Basterà rivedere i programmi? Ag­giungere un’ora? O mantenere le attua­li? Il presidente d’onore della Crusca, Francesco Sabatini, punta su un aspetto che definisce paradossale: «Non c’è nes­sun collegamento tra la formazione uni­versitaria e l’immissione degli insegnan­ti nella scuola: si richiederebbe una competenza linguistica e tecnico-didat­tica specifica. Un tempo poteva insegna­re italiano nelle superiori anche un lau­reato in giurisprudenza che aveva fallito la carriera di avvocato oppure un laurea­to in pedagogia. Ma ancora oggi se io chiedo a cento professori di italiano quanti hanno studiato linguistica o sto­ria della lingua, rispondono positiva­mente soltanto in dieci. Il predominio della letteratura è un tardo influsso cro­ciano». Non per niente Sabatini ha scrit­to già un paio d’anni fa un saggio intito­lato Lettera sul ritorno alla grammati­ca. Ma contro la grammatica sembrano schierarsi persino i professori, che for­se sarebbero i primi a doverla imparare: «È vero, c’è un blocco dei docenti, i qua­li sostengono che chi sa bene la lettera­tura può insegnare tranquillamente la lingua. Per non dire poi dei ministeri, che ignorano persino l’esistenza di una disciplina che si chiama linguistica». In­somma, ci vorrebbe, secondo Sabatini, una politica mirata all’insegnamento dell’italiano, tenendo conto del fatto che l’italiano serve a tutti i cittadini e a tutti i professionisti: non solo ai docenti di italiano, ma ai magistrati, agli avvoca­ti, ai medici, agli ingegneri eccetera.

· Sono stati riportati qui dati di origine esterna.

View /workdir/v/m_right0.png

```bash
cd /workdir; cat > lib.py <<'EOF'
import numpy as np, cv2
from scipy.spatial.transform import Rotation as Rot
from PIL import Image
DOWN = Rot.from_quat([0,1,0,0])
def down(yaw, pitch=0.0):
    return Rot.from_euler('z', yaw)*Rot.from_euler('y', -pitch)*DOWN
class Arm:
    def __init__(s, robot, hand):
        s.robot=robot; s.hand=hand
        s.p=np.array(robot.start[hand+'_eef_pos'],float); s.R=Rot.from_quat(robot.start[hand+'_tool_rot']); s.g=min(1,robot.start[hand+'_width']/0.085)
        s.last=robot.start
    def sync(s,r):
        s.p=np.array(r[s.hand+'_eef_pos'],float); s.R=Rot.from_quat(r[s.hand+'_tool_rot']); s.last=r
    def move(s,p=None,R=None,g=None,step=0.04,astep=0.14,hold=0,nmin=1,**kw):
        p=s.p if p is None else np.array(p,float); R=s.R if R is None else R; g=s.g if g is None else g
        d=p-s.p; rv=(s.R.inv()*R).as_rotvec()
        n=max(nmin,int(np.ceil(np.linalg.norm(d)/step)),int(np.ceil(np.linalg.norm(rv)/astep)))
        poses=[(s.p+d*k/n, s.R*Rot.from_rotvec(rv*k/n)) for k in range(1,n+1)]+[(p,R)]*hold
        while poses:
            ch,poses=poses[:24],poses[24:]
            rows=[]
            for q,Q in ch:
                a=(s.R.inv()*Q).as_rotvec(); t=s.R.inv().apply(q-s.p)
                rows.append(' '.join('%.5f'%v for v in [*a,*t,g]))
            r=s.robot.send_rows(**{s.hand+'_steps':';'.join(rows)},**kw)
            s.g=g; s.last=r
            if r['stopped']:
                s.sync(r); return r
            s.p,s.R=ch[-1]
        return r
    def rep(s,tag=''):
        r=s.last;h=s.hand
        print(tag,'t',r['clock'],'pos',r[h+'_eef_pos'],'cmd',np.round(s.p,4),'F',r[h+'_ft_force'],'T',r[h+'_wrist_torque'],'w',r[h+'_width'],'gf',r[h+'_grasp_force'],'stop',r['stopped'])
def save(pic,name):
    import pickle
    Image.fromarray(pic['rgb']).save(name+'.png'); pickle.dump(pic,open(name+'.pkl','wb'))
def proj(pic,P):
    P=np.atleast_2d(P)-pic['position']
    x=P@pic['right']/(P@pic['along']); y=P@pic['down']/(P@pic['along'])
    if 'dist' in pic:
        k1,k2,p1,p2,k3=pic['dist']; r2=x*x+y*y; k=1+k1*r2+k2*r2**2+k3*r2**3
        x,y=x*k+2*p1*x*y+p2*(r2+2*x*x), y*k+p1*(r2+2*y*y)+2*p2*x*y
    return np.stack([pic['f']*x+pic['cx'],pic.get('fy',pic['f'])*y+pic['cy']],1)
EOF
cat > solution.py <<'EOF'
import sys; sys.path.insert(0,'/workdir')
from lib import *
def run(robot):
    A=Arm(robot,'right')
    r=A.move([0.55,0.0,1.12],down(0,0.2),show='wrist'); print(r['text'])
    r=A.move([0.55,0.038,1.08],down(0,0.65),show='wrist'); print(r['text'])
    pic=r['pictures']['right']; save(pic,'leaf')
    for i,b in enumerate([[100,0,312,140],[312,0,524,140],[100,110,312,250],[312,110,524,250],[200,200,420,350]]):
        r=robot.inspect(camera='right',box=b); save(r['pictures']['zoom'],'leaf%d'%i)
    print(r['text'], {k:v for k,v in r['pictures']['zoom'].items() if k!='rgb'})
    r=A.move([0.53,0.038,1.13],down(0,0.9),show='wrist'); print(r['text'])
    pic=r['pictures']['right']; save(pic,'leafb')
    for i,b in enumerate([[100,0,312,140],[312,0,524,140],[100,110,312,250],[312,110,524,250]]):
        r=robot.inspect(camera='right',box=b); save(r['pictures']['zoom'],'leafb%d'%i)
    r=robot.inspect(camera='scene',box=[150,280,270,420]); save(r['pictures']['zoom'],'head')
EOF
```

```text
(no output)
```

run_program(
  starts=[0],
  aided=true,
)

E il dialetto? «È importante culturalmente, storicamente, strutturalmente. Va bene presentarlo, ma insegnarlo sistematica­mente sarebbe una follia: il dialetto si impara, non si insegna». Bisogna andare sul campo, come si dice, per avere una voce ancora più net­ta sulla questione. Carla Marello è glot­todidatta all’Università di Torino e si oc­cupa molto dell’insegnamento a stranie­ri. Una prospettiva diversa? «No, tutto ciò che vale nell’insegnamento dell’ita­liano agli stranieri, serve a maggior ra­gione per i parlanti nativi. Oggi poi...». Oggi? «Con le classi multilingue l’inse­gnamento dell’italiano è cambiato per forza. Se poi sentiamo in televisione il Grande Fratello, si capisce subito che la lingua dei giovani è diversa da quella delle antologie scolastiche e dalle scrit­ture artificiali che si richiedono nei te­mi». Dunque? «La scuola continua a in­segnare un italiano fittizio, c’è un distac­co enorme tra l’esempio che diamo e ciò che gli allievi sono in grado di rece­pire. Dunque se vogliamo che l’italiano scritto dei nostri ragazzi migliori dob­biamo impegnarci a farli scrivere di co­se concrete, con un insegnamento mol­to pratico che non guardi più alla lingua letteraria come al solo modello». Bandi­re la letteratura? «No, si arriverà alla let­teratura come massimo grado di utilità e bellezza, ma prima punterei su forme di scrittura meno belle e più concrete, senza ostinarmi a perseguire norme uto­piche e senza dare per scontato nien­te». Proprio niente? Neanche la differen­za tra scritto e orale? «Tra scritto e parla­to c’è uno scollamento enorme: puntan­do sul parlato, alzeremo anche il livello dello scritto. Sempre meglio dire: 'se lo sapevo non venivo' piuttosto che 'se non lo saprei non verrei'. Che bisogno c’è di pretendere a tutti i costi 'se l’aves­si saputo non sarei venuto'? Pazienza se non sarà lo scritto di Igor Man o di Scal­fari, ma quello più realistico della Littiz­zetto! ».